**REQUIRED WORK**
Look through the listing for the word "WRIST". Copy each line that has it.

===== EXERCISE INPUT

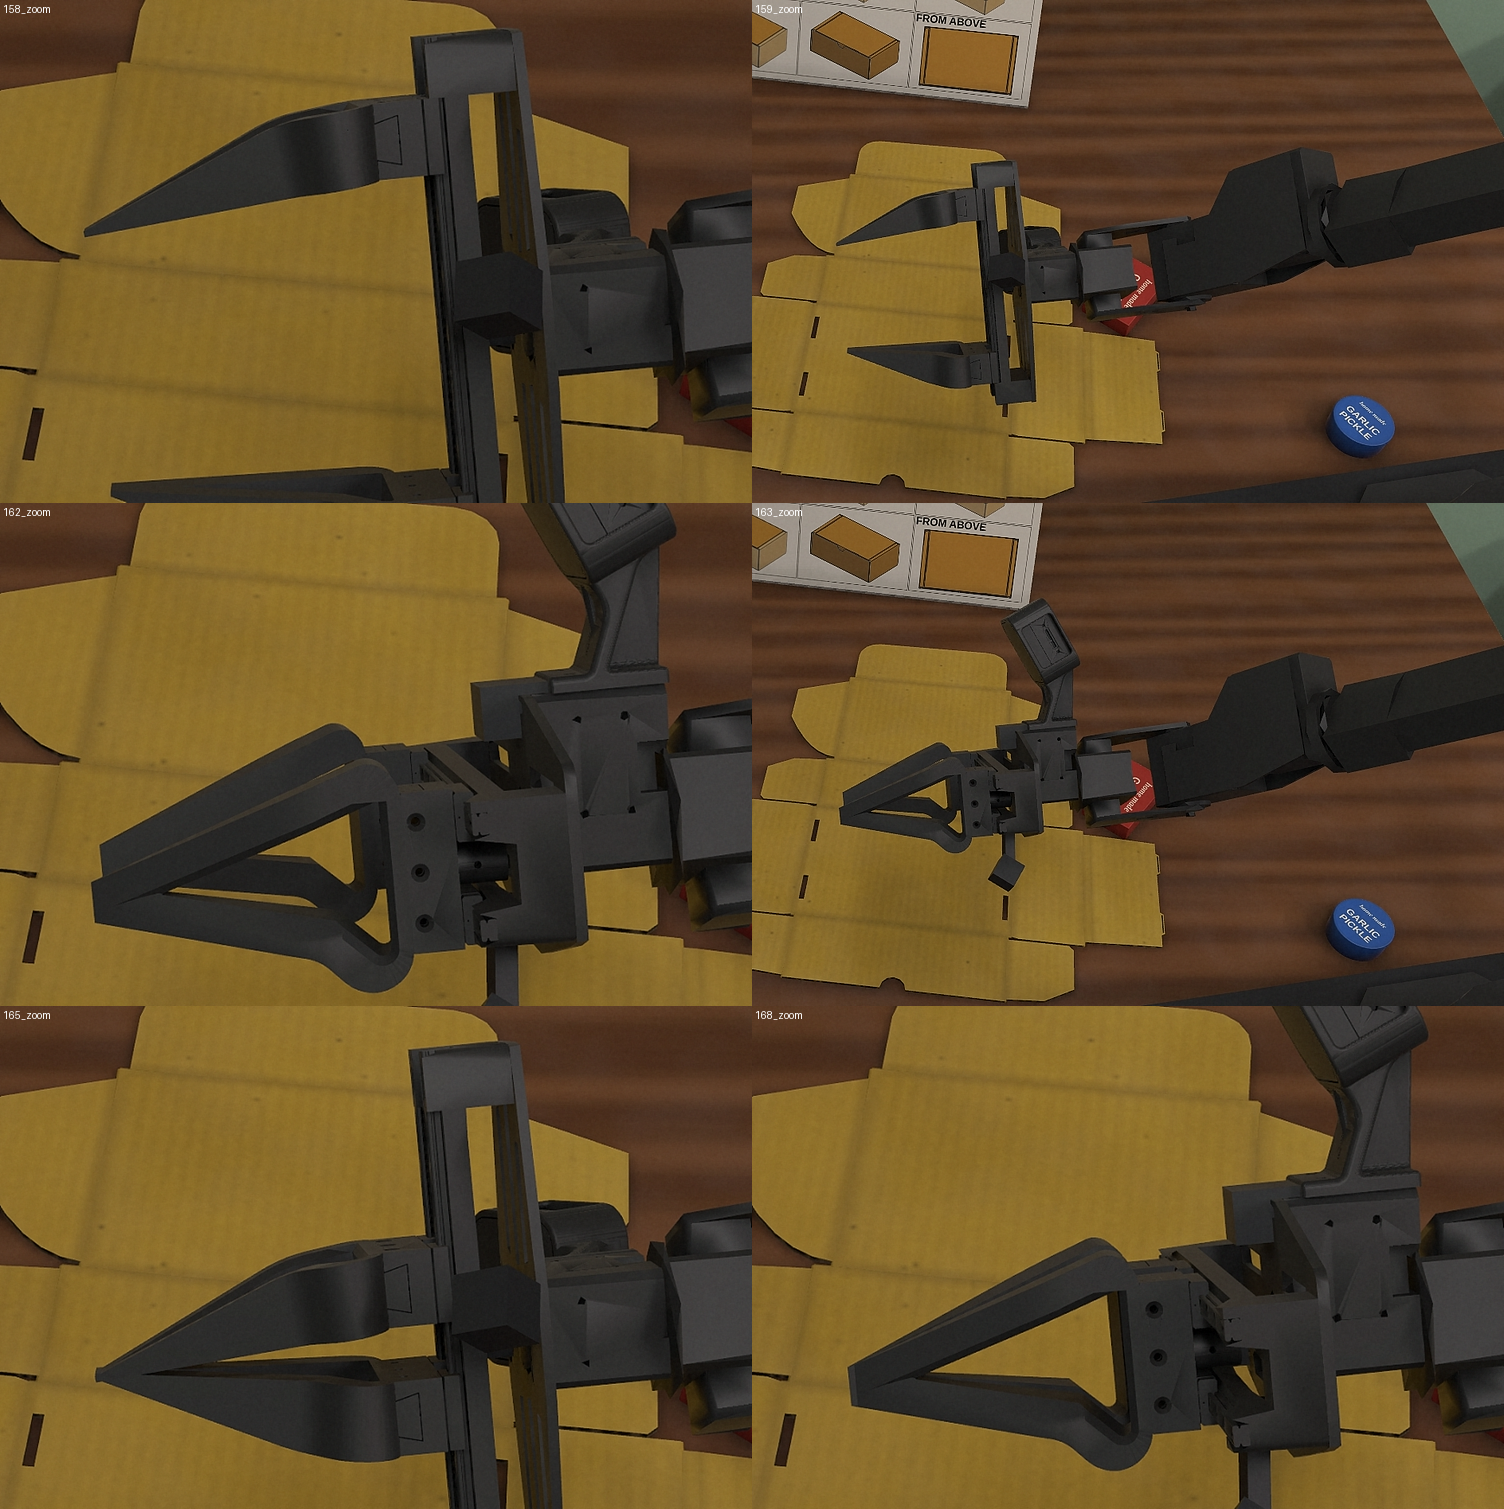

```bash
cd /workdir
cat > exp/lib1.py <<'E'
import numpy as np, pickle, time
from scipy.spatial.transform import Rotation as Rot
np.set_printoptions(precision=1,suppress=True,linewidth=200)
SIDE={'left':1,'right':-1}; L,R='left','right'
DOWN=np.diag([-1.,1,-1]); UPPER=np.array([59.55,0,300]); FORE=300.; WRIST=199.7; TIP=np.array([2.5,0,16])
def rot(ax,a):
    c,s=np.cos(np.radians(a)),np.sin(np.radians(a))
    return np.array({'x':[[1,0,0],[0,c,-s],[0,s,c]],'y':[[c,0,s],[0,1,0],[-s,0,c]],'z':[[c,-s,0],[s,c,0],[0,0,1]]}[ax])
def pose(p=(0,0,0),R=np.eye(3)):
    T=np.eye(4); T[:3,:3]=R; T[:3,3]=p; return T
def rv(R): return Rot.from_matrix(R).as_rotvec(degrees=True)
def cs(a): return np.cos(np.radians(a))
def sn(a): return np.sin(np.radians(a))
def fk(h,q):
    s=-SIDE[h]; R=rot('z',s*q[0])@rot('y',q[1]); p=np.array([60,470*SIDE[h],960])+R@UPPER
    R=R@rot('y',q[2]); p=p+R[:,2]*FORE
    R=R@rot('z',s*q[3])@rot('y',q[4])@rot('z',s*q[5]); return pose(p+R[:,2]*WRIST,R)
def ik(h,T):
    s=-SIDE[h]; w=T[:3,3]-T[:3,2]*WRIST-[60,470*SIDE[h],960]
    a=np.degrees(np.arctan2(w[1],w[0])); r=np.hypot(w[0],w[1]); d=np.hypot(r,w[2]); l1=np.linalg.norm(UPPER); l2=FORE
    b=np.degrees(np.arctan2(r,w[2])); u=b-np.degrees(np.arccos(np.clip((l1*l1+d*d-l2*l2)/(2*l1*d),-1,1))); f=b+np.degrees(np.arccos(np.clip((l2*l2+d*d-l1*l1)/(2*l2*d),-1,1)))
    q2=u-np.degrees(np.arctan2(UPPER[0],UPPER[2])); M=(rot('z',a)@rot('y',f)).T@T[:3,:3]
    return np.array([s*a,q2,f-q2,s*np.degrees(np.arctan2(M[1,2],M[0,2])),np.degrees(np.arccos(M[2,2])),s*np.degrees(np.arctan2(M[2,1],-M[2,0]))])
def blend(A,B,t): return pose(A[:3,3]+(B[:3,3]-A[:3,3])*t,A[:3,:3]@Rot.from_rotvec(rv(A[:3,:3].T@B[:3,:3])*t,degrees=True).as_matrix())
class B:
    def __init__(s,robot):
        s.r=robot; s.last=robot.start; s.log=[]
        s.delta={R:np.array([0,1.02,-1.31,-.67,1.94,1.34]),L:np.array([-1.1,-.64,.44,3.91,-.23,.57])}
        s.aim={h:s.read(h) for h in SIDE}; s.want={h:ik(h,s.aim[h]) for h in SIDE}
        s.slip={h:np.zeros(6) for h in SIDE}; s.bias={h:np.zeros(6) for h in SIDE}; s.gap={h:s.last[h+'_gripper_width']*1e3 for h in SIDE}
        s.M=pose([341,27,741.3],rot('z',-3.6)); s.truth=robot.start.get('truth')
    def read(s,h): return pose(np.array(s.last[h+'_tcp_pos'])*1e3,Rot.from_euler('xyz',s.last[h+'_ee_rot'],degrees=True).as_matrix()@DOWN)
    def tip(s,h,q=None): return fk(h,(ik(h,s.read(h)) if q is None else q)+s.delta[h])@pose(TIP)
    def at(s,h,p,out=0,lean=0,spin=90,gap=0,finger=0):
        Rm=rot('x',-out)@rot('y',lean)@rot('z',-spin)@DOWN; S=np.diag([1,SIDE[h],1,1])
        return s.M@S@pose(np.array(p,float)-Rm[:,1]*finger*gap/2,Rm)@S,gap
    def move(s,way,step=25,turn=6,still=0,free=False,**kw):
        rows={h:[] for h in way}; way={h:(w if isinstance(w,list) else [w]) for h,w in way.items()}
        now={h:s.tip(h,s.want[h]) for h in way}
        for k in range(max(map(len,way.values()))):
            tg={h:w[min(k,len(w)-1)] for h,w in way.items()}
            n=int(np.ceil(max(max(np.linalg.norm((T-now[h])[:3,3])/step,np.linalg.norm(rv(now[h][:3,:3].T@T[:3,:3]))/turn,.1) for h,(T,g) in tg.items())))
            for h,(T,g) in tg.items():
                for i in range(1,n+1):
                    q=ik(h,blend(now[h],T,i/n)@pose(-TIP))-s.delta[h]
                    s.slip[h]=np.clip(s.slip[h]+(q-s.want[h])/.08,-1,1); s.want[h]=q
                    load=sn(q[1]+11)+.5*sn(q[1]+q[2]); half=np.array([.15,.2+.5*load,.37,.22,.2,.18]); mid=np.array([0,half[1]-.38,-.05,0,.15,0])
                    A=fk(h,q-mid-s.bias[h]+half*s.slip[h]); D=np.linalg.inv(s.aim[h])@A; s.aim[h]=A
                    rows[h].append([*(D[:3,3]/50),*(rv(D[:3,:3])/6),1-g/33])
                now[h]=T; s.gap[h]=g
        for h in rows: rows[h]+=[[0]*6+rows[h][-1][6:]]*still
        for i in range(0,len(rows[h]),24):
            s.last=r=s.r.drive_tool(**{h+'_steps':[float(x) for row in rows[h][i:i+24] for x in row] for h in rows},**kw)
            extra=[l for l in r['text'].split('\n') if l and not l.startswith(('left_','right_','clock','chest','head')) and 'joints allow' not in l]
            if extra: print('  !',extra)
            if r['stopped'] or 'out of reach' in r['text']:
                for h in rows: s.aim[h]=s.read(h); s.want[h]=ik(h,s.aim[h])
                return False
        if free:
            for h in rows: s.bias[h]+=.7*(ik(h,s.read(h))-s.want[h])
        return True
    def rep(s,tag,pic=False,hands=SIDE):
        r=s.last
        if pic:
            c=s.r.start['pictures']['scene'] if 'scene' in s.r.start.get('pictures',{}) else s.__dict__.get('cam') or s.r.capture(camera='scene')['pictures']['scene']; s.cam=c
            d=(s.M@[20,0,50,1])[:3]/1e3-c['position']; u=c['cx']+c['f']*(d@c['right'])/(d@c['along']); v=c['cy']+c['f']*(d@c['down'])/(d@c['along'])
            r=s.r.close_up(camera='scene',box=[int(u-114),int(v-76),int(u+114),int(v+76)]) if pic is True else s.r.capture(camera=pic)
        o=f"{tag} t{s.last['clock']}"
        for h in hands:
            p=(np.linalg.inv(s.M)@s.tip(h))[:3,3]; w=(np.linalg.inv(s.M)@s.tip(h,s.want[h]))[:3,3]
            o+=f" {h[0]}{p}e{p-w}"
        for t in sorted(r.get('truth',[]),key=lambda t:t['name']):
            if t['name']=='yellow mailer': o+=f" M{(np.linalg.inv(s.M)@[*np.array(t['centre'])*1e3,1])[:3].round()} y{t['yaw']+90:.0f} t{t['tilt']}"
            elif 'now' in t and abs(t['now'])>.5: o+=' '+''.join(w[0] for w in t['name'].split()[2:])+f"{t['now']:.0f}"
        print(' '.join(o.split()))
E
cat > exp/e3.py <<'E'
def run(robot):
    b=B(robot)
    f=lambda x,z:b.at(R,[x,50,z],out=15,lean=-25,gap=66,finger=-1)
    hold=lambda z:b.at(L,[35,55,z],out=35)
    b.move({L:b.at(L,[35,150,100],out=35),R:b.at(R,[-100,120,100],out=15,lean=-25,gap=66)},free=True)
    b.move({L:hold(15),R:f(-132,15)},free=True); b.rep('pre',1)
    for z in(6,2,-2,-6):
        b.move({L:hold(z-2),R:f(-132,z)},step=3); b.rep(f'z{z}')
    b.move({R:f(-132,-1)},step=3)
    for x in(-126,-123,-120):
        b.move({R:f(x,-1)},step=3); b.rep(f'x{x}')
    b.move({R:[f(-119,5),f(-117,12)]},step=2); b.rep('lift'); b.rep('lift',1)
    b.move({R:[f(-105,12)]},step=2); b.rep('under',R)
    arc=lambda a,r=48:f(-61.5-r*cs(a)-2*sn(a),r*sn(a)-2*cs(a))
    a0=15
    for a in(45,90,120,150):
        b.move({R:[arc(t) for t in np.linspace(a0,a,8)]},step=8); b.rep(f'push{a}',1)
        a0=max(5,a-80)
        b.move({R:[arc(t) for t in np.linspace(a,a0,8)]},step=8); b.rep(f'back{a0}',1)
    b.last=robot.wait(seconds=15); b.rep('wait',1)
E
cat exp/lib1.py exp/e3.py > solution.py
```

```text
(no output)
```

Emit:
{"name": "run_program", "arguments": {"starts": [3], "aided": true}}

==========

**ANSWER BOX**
DOWN=np.diag([-1.,1,-1]); UPPER=np.array([59.55,0,300]); FORE=300.; WRIST=199.7; TIP=np.array([2.5,0,16])
    R=R@rot('z',s*q[3])@rot('y',q[4])@rot('z',s*q[5]); return pose(p+R[:,2]*WRIST,R)
    s=-SIDE[h]; w=T[:3,3]-T[:3,2]*WRIST-[60,470*SIDE[h],960]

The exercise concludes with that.